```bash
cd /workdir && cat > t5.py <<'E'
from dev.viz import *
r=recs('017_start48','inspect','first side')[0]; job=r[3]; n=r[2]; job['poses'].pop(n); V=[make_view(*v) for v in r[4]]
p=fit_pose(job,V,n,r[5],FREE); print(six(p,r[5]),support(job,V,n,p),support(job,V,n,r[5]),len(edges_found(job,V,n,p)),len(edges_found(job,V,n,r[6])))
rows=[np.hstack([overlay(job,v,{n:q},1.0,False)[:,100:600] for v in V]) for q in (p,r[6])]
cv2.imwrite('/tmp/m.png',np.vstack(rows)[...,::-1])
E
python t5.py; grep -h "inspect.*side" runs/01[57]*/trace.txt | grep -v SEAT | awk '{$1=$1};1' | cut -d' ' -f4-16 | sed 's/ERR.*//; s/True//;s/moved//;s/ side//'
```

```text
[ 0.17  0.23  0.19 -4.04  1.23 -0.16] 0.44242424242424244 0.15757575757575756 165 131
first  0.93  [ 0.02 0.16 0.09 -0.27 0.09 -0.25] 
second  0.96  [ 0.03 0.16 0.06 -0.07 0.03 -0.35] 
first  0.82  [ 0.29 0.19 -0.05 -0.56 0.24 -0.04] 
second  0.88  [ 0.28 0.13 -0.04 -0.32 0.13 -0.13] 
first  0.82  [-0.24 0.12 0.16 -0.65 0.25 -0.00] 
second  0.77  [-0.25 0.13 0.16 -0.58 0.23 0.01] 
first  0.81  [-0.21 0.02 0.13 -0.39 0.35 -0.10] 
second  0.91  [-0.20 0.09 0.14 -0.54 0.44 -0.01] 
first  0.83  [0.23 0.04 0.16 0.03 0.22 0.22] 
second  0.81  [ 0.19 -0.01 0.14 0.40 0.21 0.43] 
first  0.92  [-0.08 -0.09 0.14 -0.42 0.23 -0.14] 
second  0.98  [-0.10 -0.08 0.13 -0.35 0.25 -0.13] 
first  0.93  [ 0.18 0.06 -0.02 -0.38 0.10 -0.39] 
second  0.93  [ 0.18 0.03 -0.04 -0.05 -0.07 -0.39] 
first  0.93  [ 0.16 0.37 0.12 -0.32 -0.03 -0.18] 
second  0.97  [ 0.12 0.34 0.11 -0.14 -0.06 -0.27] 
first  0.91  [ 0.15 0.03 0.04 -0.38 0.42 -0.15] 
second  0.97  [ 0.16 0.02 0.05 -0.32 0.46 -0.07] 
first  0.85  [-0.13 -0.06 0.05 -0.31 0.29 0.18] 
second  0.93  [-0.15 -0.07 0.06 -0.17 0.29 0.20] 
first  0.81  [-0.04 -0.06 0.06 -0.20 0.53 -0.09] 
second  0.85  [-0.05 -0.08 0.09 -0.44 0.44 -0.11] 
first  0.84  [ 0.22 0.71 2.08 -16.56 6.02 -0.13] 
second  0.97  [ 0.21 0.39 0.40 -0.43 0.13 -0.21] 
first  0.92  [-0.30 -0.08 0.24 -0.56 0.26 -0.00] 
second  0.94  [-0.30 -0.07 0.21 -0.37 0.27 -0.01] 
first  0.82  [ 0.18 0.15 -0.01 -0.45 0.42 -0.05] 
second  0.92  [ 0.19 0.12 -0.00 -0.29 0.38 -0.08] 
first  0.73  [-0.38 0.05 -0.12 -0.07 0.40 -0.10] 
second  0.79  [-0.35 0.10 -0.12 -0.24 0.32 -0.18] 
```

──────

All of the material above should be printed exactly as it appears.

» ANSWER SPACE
```bash
cd /workdir && cat > t5.py <<'E'
from dev.viz import *
r=recs('017_start48','inspect','first side')[0]; job=r[3]; n=r[2]; job['poses'].pop(n); V=[make_view(*v) for v in r[4]]
p=fit_pose(job,V,n,r[5],FREE); print(six(p,r[5]),support(job,V,n,p),support(job,V,n,r[5]),len(edges_found(job,V,n,p)),len(edges_found(job,V,n,r[6])))
rows=[np.hstack([overlay(job,v,{n:q},1.0,False)[:,100:600] for v in V]) for q in (p,r[6])]
cv2.imwrite('/tmp/m.png',np.vstack(rows)[...,::-1])
E
python t5.py; grep -h "inspect.*side" runs/01[57]*/trace.txt | grep -v SEAT | awk '{$1=$1};1' | cut -d' ' -f4-16 | sed 's/ERR.*//; s/True//;s/moved//;s/ side//'
```

```text
[ 0.17  0.23  0.19 -4.04  1.23 -0.16] 0.44242424242424244 0.15757575757575756 165 131
first  0.93  [ 0.02 0.16 0.09 -0.27 0.09 -0.25] 
second  0.96  [ 0.03 0.16 0.06 -0.07 0.03 -0.35] 
first  0.82  [ 0.29 0.19 -0.05 -0.56 0.24 -0.04] 
second  0.88  [ 0.28 0.13 -0.04 -0.32 0.13 -0.13] 
first  0.82  [-0.24 0.12 0.16 -0.65 0.25 -0.00] 
second  0.77  [-0.25 0.13 0.16 -0.58 0.23 0.01] 
first  0.81  [-0.21 0.02 0.13 -0.39 0.35 -0.10] 
second  0.91  [-0.20 0.09 0.14 -0.54 0.44 -0.01] 
first  0.83  [0.23 0.04 0.16 0.03 0.22 0.22] 
second  0.81  [ 0.19 -0.01 0.14 0.40 0.21 0.43] 
first  0.92  [-0.08 -0.09 0.14 -0.42 0.23 -0.14] 
second  0.98  [-0.10 -0.08 0.13 -0.35 0.25 -0.13] 
first  0.93  [ 0.18 0.06 -0.02 -0.38 0.10 -0.39] 
second  0.93  [ 0.18 0.03 -0.04 -0.05 -0.07 -0.39] 
first  0.93  [ 0.16 0.37 0.12 -0.32 -0.03 -0.18] 
second  0.97  [ 0.12 0.34 0.11 -0.14 -0.06 -0.27] 
first  0.91  [ 0.15 0.03 0.04 -0.38 0.42 -0.15] 
second  0.97  [ 0.16 0.02 0.05 -0.32 0.46 -0.07] 
first  0.85  [-0.13 -0.06 0.05 -0.31 0.29 0.18] 
second  0.93  [-0.15 -0.07 0.06 -0.17 0.29 0.20] 
first  0.81  [-0.04 -0.06 0.06 -0.20 0.53 -0.09] 
second  0.85  [-0.05 -0.08 0.09 -0.44 0.44 -0.11] 
first  0.84  [ 0.22 0.71 2.08 -16.56 6.02 -0.13] 
second  0.97  [ 0.21 0.39 0.40 -0.43 0.13 -0.21] 
first  0.92  [-0.30 -0.08 0.24 -0.56 0.26 -0.00] 
second  0.94  [-0.30 -0.07 0.21 -0.37 0.27 -0.01] 
first  0.82  [ 0.18 0.15 -0.01 -0.45 0.42 -0.05] 
second  0.92  [ 0.19 0.12 -0.00 -0.29 0.38 -0.08] 
first  0.73  [-0.38 0.05 -0.12 -0.07 0.40 -0.10] 
second  0.79  [-0.35 0.10 -0.12 -0.24 0.32 -0.18] 
```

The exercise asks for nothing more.